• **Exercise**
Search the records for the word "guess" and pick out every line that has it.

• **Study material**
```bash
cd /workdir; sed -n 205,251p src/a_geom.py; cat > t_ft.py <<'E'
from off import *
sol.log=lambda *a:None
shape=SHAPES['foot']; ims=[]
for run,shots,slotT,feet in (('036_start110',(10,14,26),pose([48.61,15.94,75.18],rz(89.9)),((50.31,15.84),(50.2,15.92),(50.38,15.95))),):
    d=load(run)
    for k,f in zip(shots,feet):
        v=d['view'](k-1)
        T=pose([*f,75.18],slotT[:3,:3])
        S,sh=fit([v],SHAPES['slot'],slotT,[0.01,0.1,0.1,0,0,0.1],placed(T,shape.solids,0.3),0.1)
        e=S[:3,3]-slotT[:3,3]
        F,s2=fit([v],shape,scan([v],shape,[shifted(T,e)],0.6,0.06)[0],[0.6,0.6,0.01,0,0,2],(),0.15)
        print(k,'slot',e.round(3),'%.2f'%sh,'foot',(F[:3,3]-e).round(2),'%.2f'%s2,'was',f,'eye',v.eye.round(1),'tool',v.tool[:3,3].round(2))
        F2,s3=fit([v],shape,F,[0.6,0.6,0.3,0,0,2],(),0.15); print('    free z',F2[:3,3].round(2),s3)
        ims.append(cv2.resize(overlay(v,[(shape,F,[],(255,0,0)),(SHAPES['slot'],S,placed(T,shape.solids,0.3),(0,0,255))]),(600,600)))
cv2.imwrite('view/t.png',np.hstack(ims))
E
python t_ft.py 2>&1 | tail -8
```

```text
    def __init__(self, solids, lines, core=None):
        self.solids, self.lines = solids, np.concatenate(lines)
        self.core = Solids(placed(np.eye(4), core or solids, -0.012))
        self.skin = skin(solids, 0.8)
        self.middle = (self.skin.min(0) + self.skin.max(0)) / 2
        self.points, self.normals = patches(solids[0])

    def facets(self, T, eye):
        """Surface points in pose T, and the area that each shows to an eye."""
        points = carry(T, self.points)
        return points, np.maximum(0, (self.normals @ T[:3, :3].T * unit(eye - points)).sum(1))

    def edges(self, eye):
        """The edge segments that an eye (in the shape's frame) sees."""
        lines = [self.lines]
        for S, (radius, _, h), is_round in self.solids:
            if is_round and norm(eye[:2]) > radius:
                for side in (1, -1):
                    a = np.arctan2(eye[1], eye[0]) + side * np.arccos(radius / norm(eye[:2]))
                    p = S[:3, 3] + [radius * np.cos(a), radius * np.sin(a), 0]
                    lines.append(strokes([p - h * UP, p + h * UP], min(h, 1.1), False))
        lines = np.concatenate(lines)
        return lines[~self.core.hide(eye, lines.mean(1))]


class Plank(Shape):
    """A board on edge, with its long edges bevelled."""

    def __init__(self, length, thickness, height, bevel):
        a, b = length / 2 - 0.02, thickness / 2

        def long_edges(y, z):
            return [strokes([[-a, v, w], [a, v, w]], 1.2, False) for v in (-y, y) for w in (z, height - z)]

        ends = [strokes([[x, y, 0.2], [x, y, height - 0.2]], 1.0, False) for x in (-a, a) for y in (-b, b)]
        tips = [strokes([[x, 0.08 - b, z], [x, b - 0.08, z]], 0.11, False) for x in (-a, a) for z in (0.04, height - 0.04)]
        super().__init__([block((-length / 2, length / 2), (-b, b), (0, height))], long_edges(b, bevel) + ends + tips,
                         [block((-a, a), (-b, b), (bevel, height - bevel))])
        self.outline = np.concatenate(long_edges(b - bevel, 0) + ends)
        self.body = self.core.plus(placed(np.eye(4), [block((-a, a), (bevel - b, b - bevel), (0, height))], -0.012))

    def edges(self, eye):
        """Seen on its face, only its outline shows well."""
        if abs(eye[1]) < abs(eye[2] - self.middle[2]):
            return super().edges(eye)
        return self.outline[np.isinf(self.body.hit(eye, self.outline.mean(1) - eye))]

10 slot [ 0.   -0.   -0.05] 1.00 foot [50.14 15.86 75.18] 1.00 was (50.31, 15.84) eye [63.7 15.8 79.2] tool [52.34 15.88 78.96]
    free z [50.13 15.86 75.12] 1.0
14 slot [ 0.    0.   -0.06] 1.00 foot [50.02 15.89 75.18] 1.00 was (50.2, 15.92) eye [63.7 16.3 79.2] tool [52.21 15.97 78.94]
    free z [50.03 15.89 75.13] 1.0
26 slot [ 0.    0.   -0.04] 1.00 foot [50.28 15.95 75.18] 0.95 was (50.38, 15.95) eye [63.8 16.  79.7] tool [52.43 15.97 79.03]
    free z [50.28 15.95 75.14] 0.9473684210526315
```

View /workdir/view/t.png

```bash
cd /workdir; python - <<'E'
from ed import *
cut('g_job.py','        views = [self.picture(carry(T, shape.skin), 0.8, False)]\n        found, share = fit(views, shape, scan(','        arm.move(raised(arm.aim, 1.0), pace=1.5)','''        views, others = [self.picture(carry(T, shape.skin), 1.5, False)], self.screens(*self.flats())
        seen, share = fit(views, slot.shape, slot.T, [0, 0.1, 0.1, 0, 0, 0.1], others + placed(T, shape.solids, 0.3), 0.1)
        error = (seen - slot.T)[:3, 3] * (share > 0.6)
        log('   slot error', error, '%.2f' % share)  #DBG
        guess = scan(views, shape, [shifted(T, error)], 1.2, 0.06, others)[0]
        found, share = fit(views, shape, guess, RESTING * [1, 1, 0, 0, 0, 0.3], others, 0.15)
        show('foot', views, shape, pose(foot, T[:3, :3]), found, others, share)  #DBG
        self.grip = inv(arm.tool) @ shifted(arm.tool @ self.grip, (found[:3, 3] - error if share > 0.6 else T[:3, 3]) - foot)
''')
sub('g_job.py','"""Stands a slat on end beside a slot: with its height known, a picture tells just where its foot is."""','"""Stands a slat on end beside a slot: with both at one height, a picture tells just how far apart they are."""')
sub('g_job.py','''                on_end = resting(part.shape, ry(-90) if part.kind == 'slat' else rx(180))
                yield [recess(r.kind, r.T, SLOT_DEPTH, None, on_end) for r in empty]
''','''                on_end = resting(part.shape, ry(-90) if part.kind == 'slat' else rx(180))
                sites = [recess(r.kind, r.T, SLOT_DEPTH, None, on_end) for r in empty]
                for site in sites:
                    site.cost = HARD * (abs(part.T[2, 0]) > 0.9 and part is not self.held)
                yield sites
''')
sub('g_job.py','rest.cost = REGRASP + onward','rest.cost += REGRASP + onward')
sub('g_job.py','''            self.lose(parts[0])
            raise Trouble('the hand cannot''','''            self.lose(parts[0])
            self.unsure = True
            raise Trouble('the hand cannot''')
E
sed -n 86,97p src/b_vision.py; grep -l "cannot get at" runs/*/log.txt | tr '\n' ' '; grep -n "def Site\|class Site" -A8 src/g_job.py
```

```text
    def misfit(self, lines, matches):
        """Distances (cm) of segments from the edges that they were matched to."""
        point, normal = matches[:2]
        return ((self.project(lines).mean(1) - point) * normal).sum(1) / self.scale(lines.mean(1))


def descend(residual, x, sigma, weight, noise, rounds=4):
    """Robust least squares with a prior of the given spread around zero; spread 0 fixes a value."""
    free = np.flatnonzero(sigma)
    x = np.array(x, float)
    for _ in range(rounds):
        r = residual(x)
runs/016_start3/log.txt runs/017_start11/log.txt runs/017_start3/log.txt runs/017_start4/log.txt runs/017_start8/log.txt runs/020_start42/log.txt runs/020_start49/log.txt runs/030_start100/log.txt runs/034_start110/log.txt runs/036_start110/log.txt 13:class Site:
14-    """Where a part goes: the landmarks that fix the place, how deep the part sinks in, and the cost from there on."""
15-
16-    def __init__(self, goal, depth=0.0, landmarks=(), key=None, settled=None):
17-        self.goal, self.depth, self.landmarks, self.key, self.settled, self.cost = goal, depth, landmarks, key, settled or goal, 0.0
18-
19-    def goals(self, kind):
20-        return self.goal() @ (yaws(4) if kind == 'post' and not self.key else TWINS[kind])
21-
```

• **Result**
        guess = scan(views, shape, [shifted(T, error)], 1.2, 0.06, others)[0]
        found, share = fit(views, shape, guess, RESTING * [1, 1, 0, 0, 0, 0.3], others, 0.15)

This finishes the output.